The Nurses’ Health Study (NHS), Nurses’ Health Study II (NHSII), Health Professionals Follow Up Study (HPFS) and the Physicians Health Study (PHS) have collected detailed longitudinal data on multiple exposures and traits for approximately 310,000 study participants over the last 35 years. Over 160,000 study participants across the cohorts have donated a DNA sample and to date, 20,691 subjects have been genotyped as part of genome-wide association studies (GWAS) of twelve primary outcomes. However, these studies utilized six different GWAS arrays making it difficult to conduct analyses of secondary phenotypes or share controls across studies. To allow for secondary analyses of these data, we have created three new datasets merged by platform family and performed imputation using a common reference panel, the 1,000 Genomes Phase I release.
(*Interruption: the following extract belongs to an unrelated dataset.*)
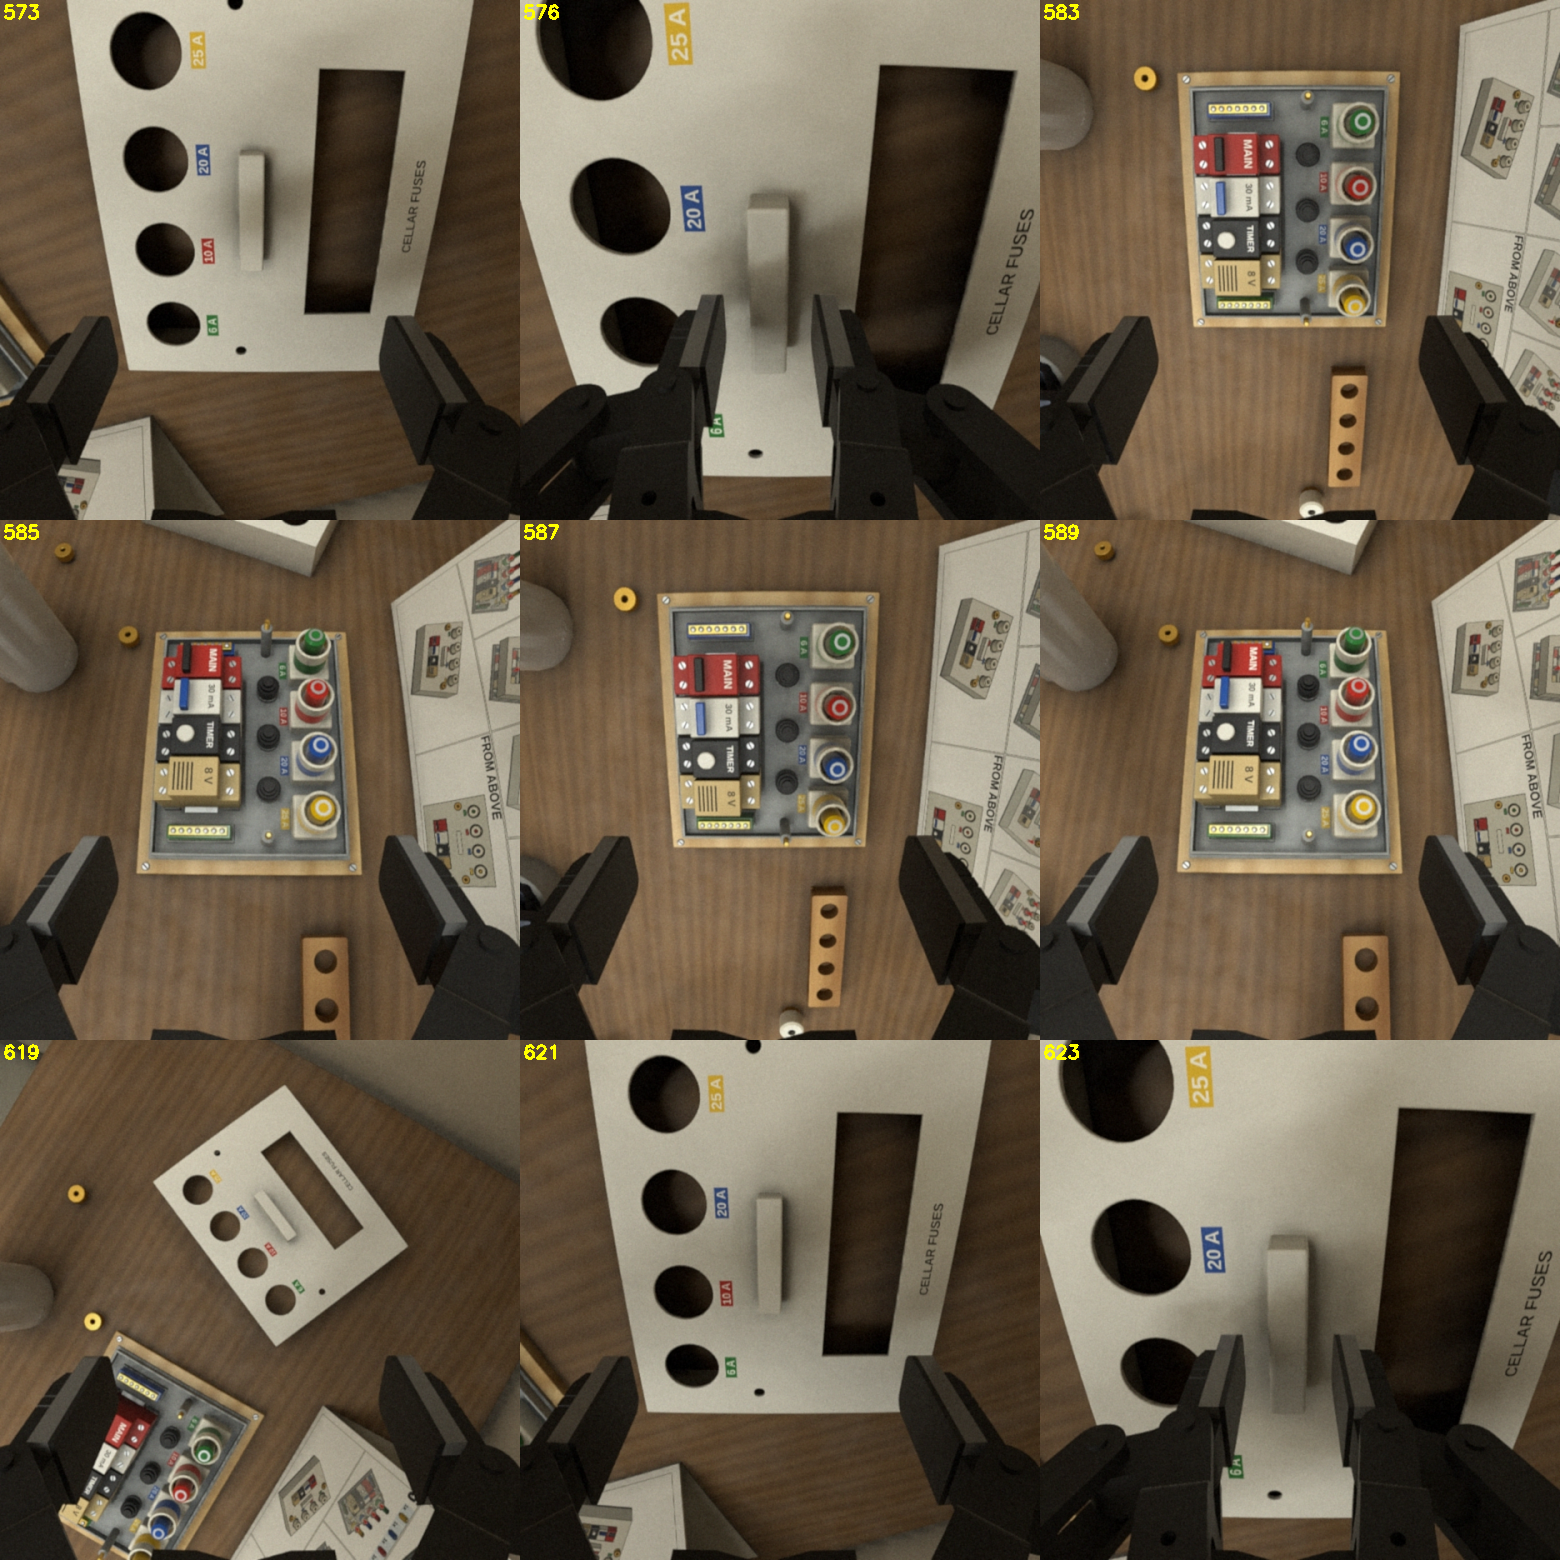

Here, we describe the methodology behind the data merging and imputation and present imputation quality statistics and association results from two GWAS of secondary phenotypes (body mass index (BMI) and venous thromboembolism (VTE)). We observed the strongest BMI association for the FTO SNP rs55872725 (β = 0.45, p = 3.48x10-22), and using a significance level of p = 0.05, we replicated 19 out of 32 known BMI SNPs. For VTE, we observed the strongest association for the rs2040445 SNP (OR = 2.17, 95% CI: 1.79–2.63, p = 2.70x10-15), located downstream of F5 and also observed significant associations for the known ABO and F11 regions. This pooled resource can be used to maximize power in GWAS of phenotypes collected across the cohorts and for studying gene-environment interactions as well as rare phenotypes and genotypes.

Highlights

  • Large, well-phenotyped cohort studies have constituted the backbone of epidemiology for several decades

  • Collected longitudinal information on exposures and outcomes enables a broad spectrum of analyses and has led to novel insights into disease etiology, such as the link between smoking and lung cancer [1,2] as well as the link between both high cholesterol levels and trans fatty acids with coronary heart disease [3,4] Many existing cohorts collect biological specimens from their participants, allowing for studies of inherited genetic variation as well as prospectively measured biomarkers such as metabolomic profiles [5] and circulating hormone levels [6]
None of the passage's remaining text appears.